Dabus Guilherme, Gerstle Ronald J, Derdeyn Colin P, Cross Dewitte T, Moran Christopher J
Division of Interventional Neuroradiology, Mallinckrodt Institute of Radiology, Barnes-Jewish Hospital, Washington University School of Medicine, P.O. Box 8131, 510 S. Kingshighway Boulevard, St. Louis, MO 63110, USA.
Neuroradiology. 2006 Dec;48(12):917-23. doi: 10.1007/s00234-006-0151-7. Epub 2006 Nov 4.
We report our experience with the endovascular treatment of the vertebral artery origin in patients presenting with symptomatic vertebrobasilar ischemia and compare our results with those reported in the literature.
In 25 patients, 28 procedures were performed. Patients presented with posterior circulation ischemic symptoms despite optimal medical therapy with antiplatelet drugs and had a digital subtraction angiogram demonstrating stenosis of the origin of the vertebral artery greater than 50%. Retrospective review of the medical records, clinical notes and radiologic-procedural reports was performed.

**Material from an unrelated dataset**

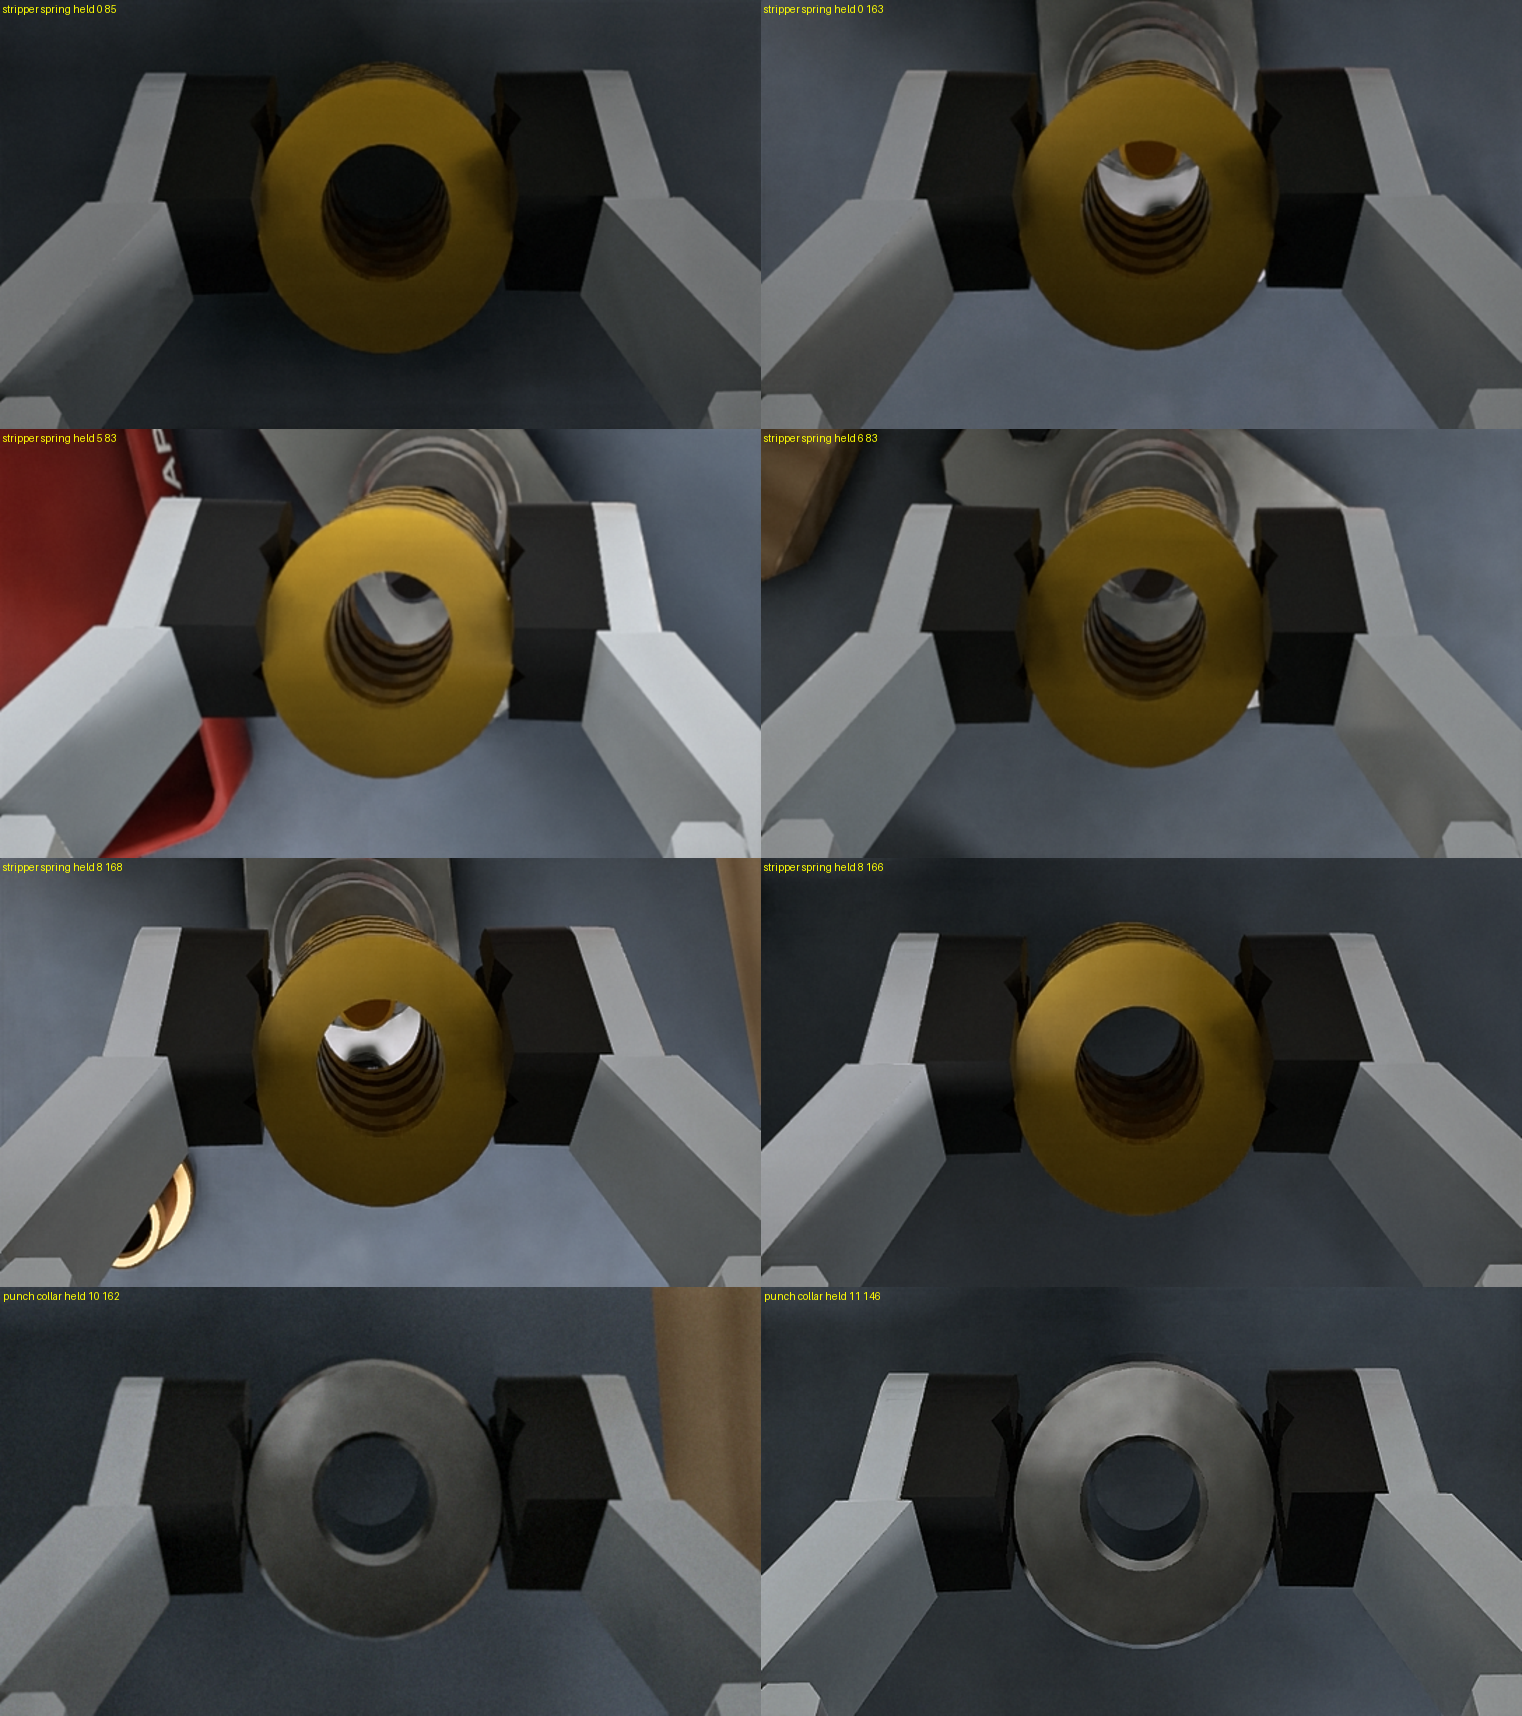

Of the 25 patients, 18 were male and 7 female. Their ages ranged from 50 to 84 years. In 23 of the 25 patients the contralateral vertebral artery was occluded, hypoplastic, absent, or had greater than 50% stenosis. In 13 of the 25 patients angiographic evidence of significant anterior circulation disease was demonstrated. In 18 of the 25 patients the left vertebral artery was affected. The mean stenosis was 82.6%. Follow-up records were available in 19 patients. The mean follow-up was 24 months. Five of the 19 patients had recurrent symptoms of vertebrobasilar ischemia and three patients were retreated. Of the 28 procedures performed, 23 were angioplasty/stenting and 5 were angioplasties alone. Overall technical success was achieved in 26 of the 28 procedures (92.8%). No procedure-related transient ischemic attack, stroke or death was noted.
Endovascular treatment of the vertebral artery origin in this patient population is feasible, safe, and effective. There are some questions regarding the long-term follow-up and rate of restenosis and clinical recurrences that are yet to be answered.
我们报告了对有症状的椎基底动脉缺血患者进行椎动脉起始部血管内治疗的经验,并将我们的结果与文献报道的结果进行比较。
对25例患者进行了28次手术。尽管使用抗血小板药物进行了最佳药物治疗,但患者仍出现后循环缺血症状,数字减影血管造影显示椎动脉起始部狭窄大于50%。对病历、临床记录和放射学手术报告进行了回顾性分析。
25例患者中,男性18例,女性7例。年龄范围为50至84岁。25例患者中有23例对侧椎动脉闭塞、发育不全、缺如或狭窄大于50%。25例患者中有13例有明显前循环疾病的血管造影证据。25例患者中有18例左侧椎动脉受累。平均狭窄率为82.6%。19例患者有随访记录。平均随访时间为24个月。19例患者中有5例出现椎基底动脉缺血复发症状,3例患者再次接受治疗。在进行的28次手术中,23次为血管成形术/支架置入术,5次为单纯血管成形术。28次手术中有26次(92.8%)取得了总体技术成功。未发现与手术相关的短暂性脑缺血发作、中风或死亡。
对该患者群体进行椎动脉起始部血管内治疗是可行、安全且有效的。关于长期随访、再狭窄率和临床复发率仍有一些问题有待解答。